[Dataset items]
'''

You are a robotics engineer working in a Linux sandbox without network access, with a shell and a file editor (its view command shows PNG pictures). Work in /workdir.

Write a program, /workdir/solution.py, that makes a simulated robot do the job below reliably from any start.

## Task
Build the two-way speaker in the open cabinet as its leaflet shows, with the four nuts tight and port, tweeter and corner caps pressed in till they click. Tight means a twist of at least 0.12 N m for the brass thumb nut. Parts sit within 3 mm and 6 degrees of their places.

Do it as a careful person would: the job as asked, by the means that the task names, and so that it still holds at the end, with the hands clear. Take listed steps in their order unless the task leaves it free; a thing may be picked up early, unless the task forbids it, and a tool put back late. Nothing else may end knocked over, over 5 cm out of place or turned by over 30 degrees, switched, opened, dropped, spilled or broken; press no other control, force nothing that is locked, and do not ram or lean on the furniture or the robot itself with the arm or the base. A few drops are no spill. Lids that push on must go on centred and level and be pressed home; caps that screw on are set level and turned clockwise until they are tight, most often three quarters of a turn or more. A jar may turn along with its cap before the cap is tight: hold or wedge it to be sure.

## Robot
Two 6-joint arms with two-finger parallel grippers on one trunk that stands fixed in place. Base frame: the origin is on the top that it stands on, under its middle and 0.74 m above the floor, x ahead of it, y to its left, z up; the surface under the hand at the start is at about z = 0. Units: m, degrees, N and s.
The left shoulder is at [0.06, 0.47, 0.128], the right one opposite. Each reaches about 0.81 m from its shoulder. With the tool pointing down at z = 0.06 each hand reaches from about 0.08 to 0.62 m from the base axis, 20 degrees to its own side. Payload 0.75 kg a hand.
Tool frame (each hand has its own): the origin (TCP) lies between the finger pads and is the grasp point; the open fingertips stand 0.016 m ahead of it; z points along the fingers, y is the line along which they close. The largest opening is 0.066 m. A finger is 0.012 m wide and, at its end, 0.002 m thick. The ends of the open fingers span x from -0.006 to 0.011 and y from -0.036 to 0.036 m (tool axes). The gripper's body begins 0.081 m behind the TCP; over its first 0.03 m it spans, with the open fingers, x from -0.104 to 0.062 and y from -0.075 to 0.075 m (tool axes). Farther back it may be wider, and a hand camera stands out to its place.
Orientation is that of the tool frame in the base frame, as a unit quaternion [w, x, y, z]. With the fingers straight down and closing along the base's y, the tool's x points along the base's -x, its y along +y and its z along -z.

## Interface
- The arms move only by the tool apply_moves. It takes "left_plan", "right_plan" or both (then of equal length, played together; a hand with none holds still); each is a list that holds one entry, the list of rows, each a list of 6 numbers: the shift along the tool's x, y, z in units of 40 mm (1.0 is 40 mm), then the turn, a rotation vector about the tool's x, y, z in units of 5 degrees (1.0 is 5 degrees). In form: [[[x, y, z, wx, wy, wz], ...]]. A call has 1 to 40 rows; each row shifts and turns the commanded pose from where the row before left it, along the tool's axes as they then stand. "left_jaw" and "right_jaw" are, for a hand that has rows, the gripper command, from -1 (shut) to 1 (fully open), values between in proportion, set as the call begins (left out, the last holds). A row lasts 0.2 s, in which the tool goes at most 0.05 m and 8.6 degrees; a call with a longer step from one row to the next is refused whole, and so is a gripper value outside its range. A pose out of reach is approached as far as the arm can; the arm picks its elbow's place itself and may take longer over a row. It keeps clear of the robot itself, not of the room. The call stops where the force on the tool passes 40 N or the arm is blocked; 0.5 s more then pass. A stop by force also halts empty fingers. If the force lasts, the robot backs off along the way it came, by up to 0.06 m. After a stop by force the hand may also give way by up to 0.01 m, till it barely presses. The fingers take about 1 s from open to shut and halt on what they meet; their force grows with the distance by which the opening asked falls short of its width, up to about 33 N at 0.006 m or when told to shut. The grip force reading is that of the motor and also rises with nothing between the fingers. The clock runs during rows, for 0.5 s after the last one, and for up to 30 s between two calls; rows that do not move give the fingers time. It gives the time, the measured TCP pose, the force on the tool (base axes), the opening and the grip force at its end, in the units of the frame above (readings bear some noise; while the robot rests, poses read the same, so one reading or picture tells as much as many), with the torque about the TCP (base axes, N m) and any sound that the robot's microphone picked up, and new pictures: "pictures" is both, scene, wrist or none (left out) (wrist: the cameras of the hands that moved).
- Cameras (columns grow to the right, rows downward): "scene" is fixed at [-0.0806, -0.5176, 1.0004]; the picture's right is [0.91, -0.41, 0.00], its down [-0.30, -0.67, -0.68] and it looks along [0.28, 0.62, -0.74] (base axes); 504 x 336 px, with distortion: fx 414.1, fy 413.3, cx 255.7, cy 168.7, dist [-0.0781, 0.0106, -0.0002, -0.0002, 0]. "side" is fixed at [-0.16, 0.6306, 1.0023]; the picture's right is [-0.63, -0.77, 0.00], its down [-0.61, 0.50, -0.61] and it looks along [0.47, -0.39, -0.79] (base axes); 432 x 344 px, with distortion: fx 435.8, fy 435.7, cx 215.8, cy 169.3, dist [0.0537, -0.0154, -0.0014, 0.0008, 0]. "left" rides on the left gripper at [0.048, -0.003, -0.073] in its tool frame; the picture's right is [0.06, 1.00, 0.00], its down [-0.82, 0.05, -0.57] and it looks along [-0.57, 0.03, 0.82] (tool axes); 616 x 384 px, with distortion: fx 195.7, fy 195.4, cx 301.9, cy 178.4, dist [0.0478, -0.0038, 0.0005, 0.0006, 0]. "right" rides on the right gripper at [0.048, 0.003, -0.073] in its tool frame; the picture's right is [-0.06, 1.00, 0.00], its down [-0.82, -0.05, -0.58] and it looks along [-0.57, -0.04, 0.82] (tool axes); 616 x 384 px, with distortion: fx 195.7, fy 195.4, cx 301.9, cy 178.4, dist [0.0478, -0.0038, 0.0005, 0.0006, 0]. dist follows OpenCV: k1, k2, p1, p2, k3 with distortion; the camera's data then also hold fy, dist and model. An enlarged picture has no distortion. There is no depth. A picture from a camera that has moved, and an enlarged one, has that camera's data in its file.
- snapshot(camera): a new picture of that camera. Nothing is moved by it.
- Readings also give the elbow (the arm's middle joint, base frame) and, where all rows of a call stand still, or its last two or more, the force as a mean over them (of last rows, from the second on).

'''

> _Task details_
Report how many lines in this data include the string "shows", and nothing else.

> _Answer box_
2